Does Lube Expire?
Lube can be a great addition to the bedroom, but does it expire? Read on to find out.
Nothing lasts forever, including your personal lubricant. Let’s talk about expiration dates and when you should be replacing your lube.
Personal lubricant is widely used by many people to aid in frictionless and enjoyable sex.  There are a few different types of lube categorized by the main ingredient or base: water, oil, and silicon. Choosing the lubricant that’s right for you and your partner depends on the type of sex you’re having, allergies, personal preference, and family planning goals. For example, if you or your partner enjoy using any silicon toys, water or oil based lubricants may be the best option for you. If you’re hoping to conceive soon, the World Health Organization recommends a water based lube with specific pH and osmolality parameters.  If you’re using latex condoms to prevent pregnancy or STIs, silicon or water based lubricants should be used.
Does lube expire?
Unfortunately, lube doesn’t last forever and can expire.
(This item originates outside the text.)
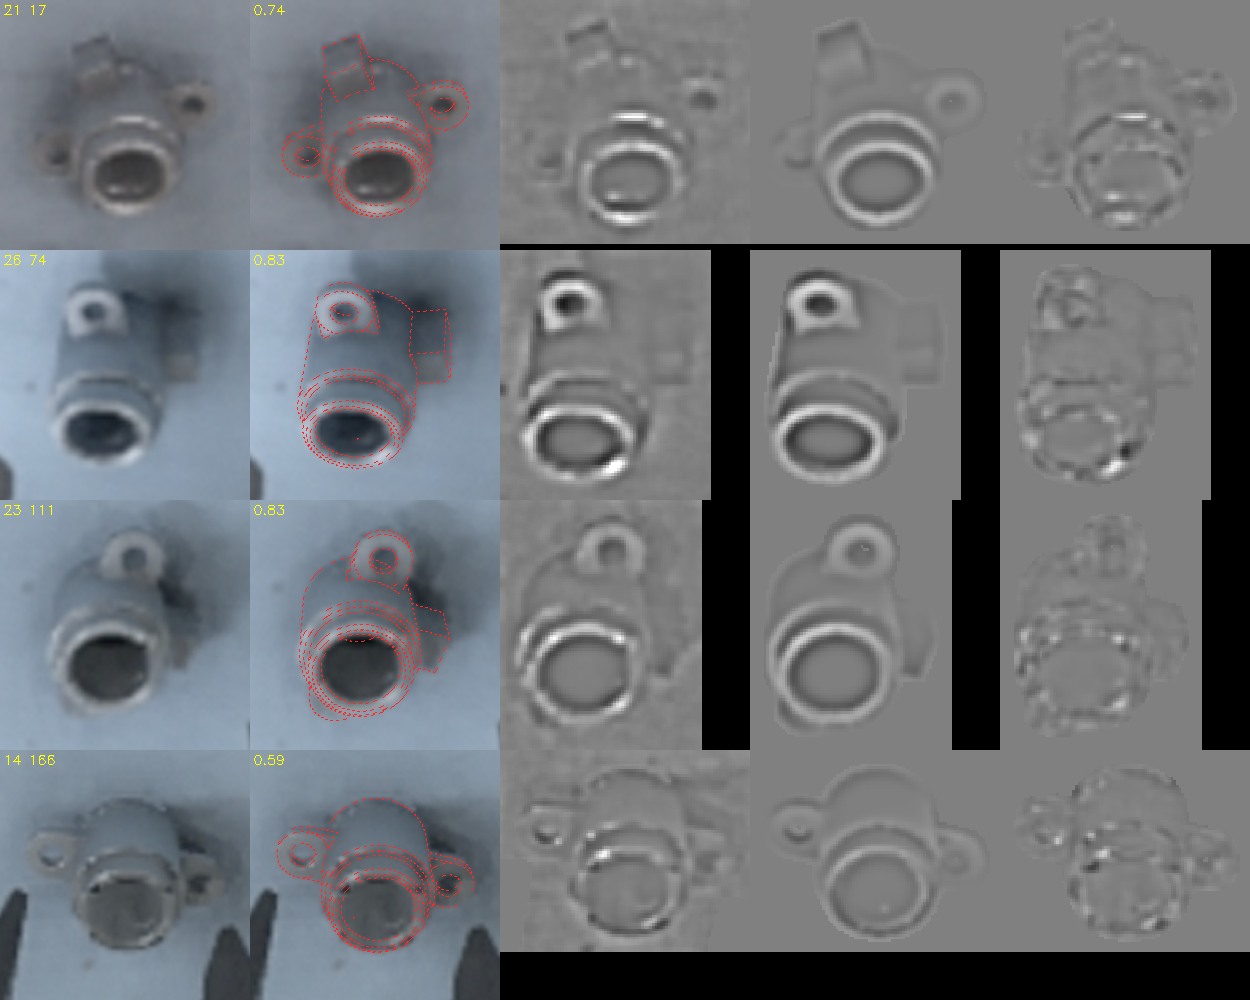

Even if you don’t notice a sell by date on the bottle, the U.S. Food and Drug Administration (FDA) and the World Health Organization (WHO) recommend a shelf-life or expiration date of one to three years for most personal lubricants. [3-4] If you don’t see a manufacturing or expiration date on your lubricant, still try to use it within a year and then purchase a new bottle. To prevent lubricant from expiring quickly, make sure you’re storing it properly. Read the bottle of your product for specific storage instructions, but in general, it’s recommended that you securely replace the cap after use and keep the product in a cool and dry place. Direct sunlight, hot temperatures, and a lot of air exposure may cause the lubricant to expire more quickly.
How can I tell if lube has expired?
Your lube is likely expired if its texture, color, or smell has changed from how it was when you first opened it. If anything about the product seems off, it’s probably best to be cautious and assume that it has expired. You can also check for a manufactured date or expiration date on the bottle. The WHO recommends a shelf life of up to three years after the manufacture date.  You may also notice that your lubricant isn’t as effective as it once was, which is another sign that it may be old or expired.
Can I use expired lube?
You should avoid using expired lubricants to avoid any infections or irritation. When products like lube expire, there is likely some degradation in quality that can make it less effective or impact the chemical makeup.  Not only can this lead to uncomfortable sex, but may cause irritation that can increase the chance of a yeast infection, bacterial vaginosis, or other infections. If you aren’t sure how old your lube is, you may want to play it safe and buy a new bottle, or use a safe alternative to lubricant in the meantime.
What else do I need to know about lube?
When it comes to your personal lubricant, there are a few things to keep in mind. When shopping for your lube, be sure to pay attention to the ingredients, additives, base, and more. Some lubricants contain harmful ingredients that have been shown to impact fertility, vaginal health, and more. [5-7] Read Can Lube Cause a UTI? and 3 Ingredients to Avoid in Your Personal Lubricant.
Some types of lubricant can also break down sex toys and condoms, so it’s important to know if your lube is water, oil, or silicone based. If you’re trying to conceive in the next few months, you may benefit from trying out a fertility friendly lube. These lubricants are formulated to support sperm health and are free of harmful ingredients to support embryo health.  The bottom line is that there are a lot of options when you’re looking for a personal lubricant, so do your research or try a few different kinds to find what works for you.
The bottom line
To summarize, lubricants can expire, and it’s best to avoid using any old or expired products. A general recommendation is to get rid of your lubricant after it’s been open for a year. Choosing to use expired products may lead to irritation or infection. Always check your product for specific instructions or warnings about use, and speak to a healthcare provider if you have any questions about products you’re using.
- Kennedy CE, Yeh PT, Li J, Gonsalves L, Narasimhan M. Lubricants for the promotion of sexual health and well-being: a systematic review. Sex Reprod Health Matters. 2021;29(3):2044198. doi:10.1080/26410397.2022.2044198
- Use and procurement of additional lubricants for male and female condoms: WHO/UNFPA/FHI360 Advisory note. URL.
- Wet Organics Personal Lubricant 501(K) Summary. U.S. Food & Drug Administration. November 2018. URL.
- World Health Organization/United Nations Population Fund specifications for plain lubricants. WHO Expert Committee on Specifications for Pharmaceutical Preparation. URL.
- Van Ende M, Wijnants S, Van Dijck P. Sugar Sensing and Signaling in Candida albicans and Candida glabrata. Front Microbiol. 2019;10:99. Published 2019 Jan 30. doi:10.3389/fmicb.2019.00099
- Hung KJ, Hudson PL, Bergerat A, Hesham H, Choksi N, Mitchell C. Effect of commercial vaginal products on the growth of uropathogenic and commensal vaginal bacteria. Sci Rep. 2020;10(1):7625. Published 2020 May 6. doi:10.1038/s41598-020-63652-x
- Product Classification. U.S. Food & Drug Administration. Updated 03/27/2023. URL.